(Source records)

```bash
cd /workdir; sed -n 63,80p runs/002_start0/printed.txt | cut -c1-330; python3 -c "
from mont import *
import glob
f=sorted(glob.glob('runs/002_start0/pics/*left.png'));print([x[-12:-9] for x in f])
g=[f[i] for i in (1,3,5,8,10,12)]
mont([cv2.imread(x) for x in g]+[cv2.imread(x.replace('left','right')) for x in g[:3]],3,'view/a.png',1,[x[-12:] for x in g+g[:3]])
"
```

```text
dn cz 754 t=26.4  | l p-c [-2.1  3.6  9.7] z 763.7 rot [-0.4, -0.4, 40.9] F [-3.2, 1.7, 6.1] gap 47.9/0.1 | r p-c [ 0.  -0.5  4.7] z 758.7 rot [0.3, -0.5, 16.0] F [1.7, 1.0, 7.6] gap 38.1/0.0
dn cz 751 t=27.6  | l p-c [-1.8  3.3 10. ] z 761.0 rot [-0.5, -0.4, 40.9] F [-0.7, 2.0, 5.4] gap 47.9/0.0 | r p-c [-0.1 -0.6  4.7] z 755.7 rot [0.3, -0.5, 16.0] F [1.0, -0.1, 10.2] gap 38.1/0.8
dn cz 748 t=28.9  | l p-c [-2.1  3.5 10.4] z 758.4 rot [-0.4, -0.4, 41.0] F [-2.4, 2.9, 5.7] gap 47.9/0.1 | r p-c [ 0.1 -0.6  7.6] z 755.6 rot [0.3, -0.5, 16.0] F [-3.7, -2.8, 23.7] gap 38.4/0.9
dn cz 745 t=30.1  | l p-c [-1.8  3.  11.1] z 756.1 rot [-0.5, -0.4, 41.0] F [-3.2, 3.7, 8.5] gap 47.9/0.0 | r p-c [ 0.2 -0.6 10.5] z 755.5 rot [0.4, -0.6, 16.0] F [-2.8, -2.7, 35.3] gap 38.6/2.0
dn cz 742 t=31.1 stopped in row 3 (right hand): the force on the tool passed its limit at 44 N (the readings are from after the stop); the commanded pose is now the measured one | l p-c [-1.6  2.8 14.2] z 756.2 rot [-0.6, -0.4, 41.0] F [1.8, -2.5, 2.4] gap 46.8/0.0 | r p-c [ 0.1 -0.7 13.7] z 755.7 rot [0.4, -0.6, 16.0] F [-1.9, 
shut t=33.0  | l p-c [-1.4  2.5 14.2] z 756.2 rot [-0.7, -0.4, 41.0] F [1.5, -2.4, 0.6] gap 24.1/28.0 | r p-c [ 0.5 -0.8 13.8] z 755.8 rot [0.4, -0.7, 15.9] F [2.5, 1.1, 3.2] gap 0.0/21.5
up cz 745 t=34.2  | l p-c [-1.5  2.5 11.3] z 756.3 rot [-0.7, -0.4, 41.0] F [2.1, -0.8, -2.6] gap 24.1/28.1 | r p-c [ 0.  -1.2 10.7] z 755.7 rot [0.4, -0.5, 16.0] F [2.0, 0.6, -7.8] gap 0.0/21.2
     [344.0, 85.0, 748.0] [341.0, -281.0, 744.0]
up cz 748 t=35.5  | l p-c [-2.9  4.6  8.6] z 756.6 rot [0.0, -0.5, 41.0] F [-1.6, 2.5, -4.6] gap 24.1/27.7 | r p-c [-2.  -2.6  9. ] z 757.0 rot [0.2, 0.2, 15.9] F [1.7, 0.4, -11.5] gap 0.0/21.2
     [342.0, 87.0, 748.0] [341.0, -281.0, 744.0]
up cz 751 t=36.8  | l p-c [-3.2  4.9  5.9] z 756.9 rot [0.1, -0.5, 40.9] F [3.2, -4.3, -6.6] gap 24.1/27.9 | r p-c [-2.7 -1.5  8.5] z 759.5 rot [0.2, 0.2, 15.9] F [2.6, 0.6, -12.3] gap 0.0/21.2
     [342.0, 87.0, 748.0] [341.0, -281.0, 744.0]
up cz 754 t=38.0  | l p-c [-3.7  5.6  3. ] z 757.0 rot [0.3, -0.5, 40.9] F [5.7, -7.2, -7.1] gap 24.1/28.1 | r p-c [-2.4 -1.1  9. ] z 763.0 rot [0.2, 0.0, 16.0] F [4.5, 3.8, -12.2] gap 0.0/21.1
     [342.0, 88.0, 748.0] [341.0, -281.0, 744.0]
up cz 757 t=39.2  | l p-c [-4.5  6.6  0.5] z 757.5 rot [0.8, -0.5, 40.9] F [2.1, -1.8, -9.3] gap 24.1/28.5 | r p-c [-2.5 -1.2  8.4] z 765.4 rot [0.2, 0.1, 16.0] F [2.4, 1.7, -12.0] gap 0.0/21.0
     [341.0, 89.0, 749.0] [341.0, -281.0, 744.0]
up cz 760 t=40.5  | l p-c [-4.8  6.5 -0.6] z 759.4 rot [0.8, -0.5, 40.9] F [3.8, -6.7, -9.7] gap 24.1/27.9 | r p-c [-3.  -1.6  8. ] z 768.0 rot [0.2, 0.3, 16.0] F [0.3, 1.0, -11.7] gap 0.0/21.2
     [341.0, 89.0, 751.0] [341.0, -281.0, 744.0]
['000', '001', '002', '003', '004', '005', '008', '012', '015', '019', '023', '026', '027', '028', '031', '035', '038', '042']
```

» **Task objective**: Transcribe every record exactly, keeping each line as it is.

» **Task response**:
```bash
cd /workdir; sed -n 63,80p runs/002_start0/printed.txt | cut -c1-330; python3 -c "
from mont import *
import glob
f=sorted(glob.glob('runs/002_start0/pics/*left.png'));print([x[-12:-9] for x in f])
g=[f[i] for i in (1,3,5,8,10,12)]
mont([cv2.imread(x) for x in g]+[cv2.imread(x.replace('left','right')) for x in g[:3]],3,'view/a.png',1,[x[-12:] for x in g+g[:3]])
"
```

```text
dn cz 754 t=26.4  | l p-c [-2.1  3.6  9.7] z 763.7 rot [-0.4, -0.4, 40.9] F [-3.2, 1.7, 6.1] gap 47.9/0.1 | r p-c [ 0.  -0.5  4.7] z 758.7 rot [0.3, -0.5, 16.0] F [1.7, 1.0, 7.6] gap 38.1/0.0
dn cz 751 t=27.6  | l p-c [-1.8  3.3 10. ] z 761.0 rot [-0.5, -0.4, 40.9] F [-0.7, 2.0, 5.4] gap 47.9/0.0 | r p-c [-0.1 -0.6  4.7] z 755.7 rot [0.3, -0.5, 16.0] F [1.0, -0.1, 10.2] gap 38.1/0.8
dn cz 748 t=28.9  | l p-c [-2.1  3.5 10.4] z 758.4 rot [-0.4, -0.4, 41.0] F [-2.4, 2.9, 5.7] gap 47.9/0.1 | r p-c [ 0.1 -0.6  7.6] z 755.6 rot [0.3, -0.5, 16.0] F [-3.7, -2.8, 23.7] gap 38.4/0.9
dn cz 745 t=30.1  | l p-c [-1.8  3.  11.1] z 756.1 rot [-0.5, -0.4, 41.0] F [-3.2, 3.7, 8.5] gap 47.9/0.0 | r p-c [ 0.2 -0.6 10.5] z 755.5 rot [0.4, -0.6, 16.0] F [-2.8, -2.7, 35.3] gap 38.6/2.0
dn cz 742 t=31.1 stopped in row 3 (right hand): the force on the tool passed its limit at 44 N (the readings are from after the stop); the commanded pose is now the measured one | l p-c [-1.6  2.8 14.2] z 756.2 rot [-0.6, -0.4, 41.0] F [1.8, -2.5, 2.4] gap 46.8/0.0 | r p-c [ 0.1 -0.7 13.7] z 755.7 rot [0.4, -0.6, 16.0] F [-1.9, 
shut t=33.0  | l p-c [-1.4  2.5 14.2] z 756.2 rot [-0.7, -0.4, 41.0] F [1.5, -2.4, 0.6] gap 24.1/28.0 | r p-c [ 0.5 -0.8 13.8] z 755.8 rot [0.4, -0.7, 15.9] F [2.5, 1.1, 3.2] gap 0.0/21.5
up cz 745 t=34.2  | l p-c [-1.5  2.5 11.3] z 756.3 rot [-0.7, -0.4, 41.0] F [2.1, -0.8, -2.6] gap 24.1/28.1 | r p-c [ 0.  -1.2 10.7] z 755.7 rot [0.4, -0.5, 16.0] F [2.0, 0.6, -7.8] gap 0.0/21.2
     [344.0, 85.0, 748.0] [341.0, -281.0, 744.0]
up cz 748 t=35.5  | l p-c [-2.9  4.6  8.6] z 756.6 rot [0.0, -0.5, 41.0] F [-1.6, 2.5, -4.6] gap 24.1/27.7 | r p-c [-2.  -2.6  9. ] z 757.0 rot [0.2, 0.2, 15.9] F [1.7, 0.4, -11.5] gap 0.0/21.2
     [342.0, 87.0, 748.0] [341.0, -281.0, 744.0]
up cz 751 t=36.8  | l p-c [-3.2  4.9  5.9] z 756.9 rot [0.1, -0.5, 40.9] F [3.2, -4.3, -6.6] gap 24.1/27.9 | r p-c [-2.7 -1.5  8.5] z 759.5 rot [0.2, 0.2, 15.9] F [2.6, 0.6, -12.3] gap 0.0/21.2
     [342.0, 87.0, 748.0] [341.0, -281.0, 744.0]
up cz 754 t=38.0  | l p-c [-3.7  5.6  3. ] z 757.0 rot [0.3, -0.5, 40.9] F [5.7, -7.2, -7.1] gap 24.1/28.1 | r p-c [-2.4 -1.1  9. ] z 763.0 rot [0.2, 0.0, 16.0] F [4.5, 3.8, -12.2] gap 0.0/21.1
     [342.0, 88.0, 748.0] [341.0, -281.0, 744.0]
up cz 757 t=39.2  | l p-c [-4.5  6.6  0.5] z 757.5 rot [0.8, -0.5, 40.9] F [2.1, -1.8, -9.3] gap 24.1/28.5 | r p-c [-2.5 -1.2  8.4] z 765.4 rot [0.2, 0.1, 16.0] F [2.4, 1.7, -12.0] gap 0.0/21.0
     [341.0, 89.0, 749.0] [341.0, -281.0, 744.0]
up cz 760 t=40.5  | l p-c [-4.8  6.5 -0.6] z 759.4 rot [0.8, -0.5, 40.9] F [3.8, -6.7, -9.7] gap 24.1/27.9 | r p-c [-3.  -1.6  8. ] z 768.0 rot [0.2, 0.3, 16.0] F [0.3, 1.0, -11.7] gap 0.0/21.2
     [341.0, 89.0, 751.0] [341.0, -281.0, 744.0]
['000', '001', '002', '003', '004', '005', '008', '012', '015', '019', '023', '026', '027', '028', '031', '035', '038', '042']
```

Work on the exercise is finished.